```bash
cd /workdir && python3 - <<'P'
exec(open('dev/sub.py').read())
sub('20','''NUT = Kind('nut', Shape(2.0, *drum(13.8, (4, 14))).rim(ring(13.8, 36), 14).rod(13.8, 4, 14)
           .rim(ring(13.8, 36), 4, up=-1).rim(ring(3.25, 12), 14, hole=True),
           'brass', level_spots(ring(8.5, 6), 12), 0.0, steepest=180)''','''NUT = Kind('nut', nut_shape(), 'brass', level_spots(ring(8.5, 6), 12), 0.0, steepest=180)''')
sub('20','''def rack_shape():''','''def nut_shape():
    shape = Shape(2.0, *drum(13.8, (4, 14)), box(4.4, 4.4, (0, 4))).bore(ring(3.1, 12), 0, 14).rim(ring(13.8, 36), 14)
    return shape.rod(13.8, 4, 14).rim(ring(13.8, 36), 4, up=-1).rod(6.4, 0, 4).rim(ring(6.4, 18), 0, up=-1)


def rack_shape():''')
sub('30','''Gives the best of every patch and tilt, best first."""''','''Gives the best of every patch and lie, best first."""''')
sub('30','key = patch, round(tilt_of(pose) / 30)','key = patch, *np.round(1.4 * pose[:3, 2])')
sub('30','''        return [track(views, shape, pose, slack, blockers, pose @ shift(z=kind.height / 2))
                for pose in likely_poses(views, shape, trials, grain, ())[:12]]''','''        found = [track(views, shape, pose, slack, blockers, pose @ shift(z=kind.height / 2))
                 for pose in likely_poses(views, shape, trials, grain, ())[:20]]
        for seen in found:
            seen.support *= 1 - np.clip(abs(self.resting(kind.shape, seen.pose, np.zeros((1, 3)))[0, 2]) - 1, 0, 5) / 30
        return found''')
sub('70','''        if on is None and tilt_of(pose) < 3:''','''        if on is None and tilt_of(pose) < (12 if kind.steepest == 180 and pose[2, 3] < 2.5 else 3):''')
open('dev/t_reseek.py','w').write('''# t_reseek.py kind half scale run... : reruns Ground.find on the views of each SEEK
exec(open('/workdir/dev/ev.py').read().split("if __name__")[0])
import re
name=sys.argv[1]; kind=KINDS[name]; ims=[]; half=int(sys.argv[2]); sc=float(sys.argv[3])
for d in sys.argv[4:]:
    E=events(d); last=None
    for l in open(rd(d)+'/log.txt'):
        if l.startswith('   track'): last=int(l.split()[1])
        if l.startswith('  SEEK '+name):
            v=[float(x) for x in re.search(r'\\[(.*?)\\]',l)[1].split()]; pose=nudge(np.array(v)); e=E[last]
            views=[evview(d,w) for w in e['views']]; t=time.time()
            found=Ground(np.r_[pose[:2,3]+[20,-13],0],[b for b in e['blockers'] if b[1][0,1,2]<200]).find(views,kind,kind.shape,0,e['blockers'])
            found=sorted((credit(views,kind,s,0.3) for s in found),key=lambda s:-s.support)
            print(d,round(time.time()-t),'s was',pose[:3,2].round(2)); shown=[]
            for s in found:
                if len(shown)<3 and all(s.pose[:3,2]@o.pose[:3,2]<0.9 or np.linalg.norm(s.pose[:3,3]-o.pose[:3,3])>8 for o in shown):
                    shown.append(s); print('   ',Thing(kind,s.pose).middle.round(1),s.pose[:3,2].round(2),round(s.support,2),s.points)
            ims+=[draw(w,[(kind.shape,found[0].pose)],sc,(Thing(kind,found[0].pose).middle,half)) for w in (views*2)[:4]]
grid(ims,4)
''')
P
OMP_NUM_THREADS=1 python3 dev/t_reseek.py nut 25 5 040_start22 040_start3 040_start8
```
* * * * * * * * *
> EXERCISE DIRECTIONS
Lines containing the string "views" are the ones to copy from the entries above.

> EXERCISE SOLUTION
sub('30','''        return [track(views, shape, pose, slack, blockers, pose @ shift(z=kind.height / 2))
                for pose in likely_poses(views, shape, trials, grain, ())[:12]]''','''        found = [track(views, shape, pose, slack, blockers, pose @ shift(z=kind.height / 2))
                 for pose in likely_poses(views, shape, trials, grain, ())[:20]]
open('dev/t_reseek.py','w').write('''# t_reseek.py kind half scale run... : reruns Ground.find on the views of each SEEK
            views=[evview(d,w) for w in e['views']]; t=time.time()
            found=Ground(np.r_[pose[:2,3]+[20,-13],0],[b for b in e['blockers'] if b[1][0,1,2]<200]).find(views,kind,kind.shape,0,e['blockers'])
            found=sorted((credit(views,kind,s,0.3) for s in found),key=lambda s:-s.support)
            ims+=[draw(w,[(kind.shape,found[0].pose)],sc,(Thing(kind,found[0].pose).middle,half)) for w in (views*2)[:4]]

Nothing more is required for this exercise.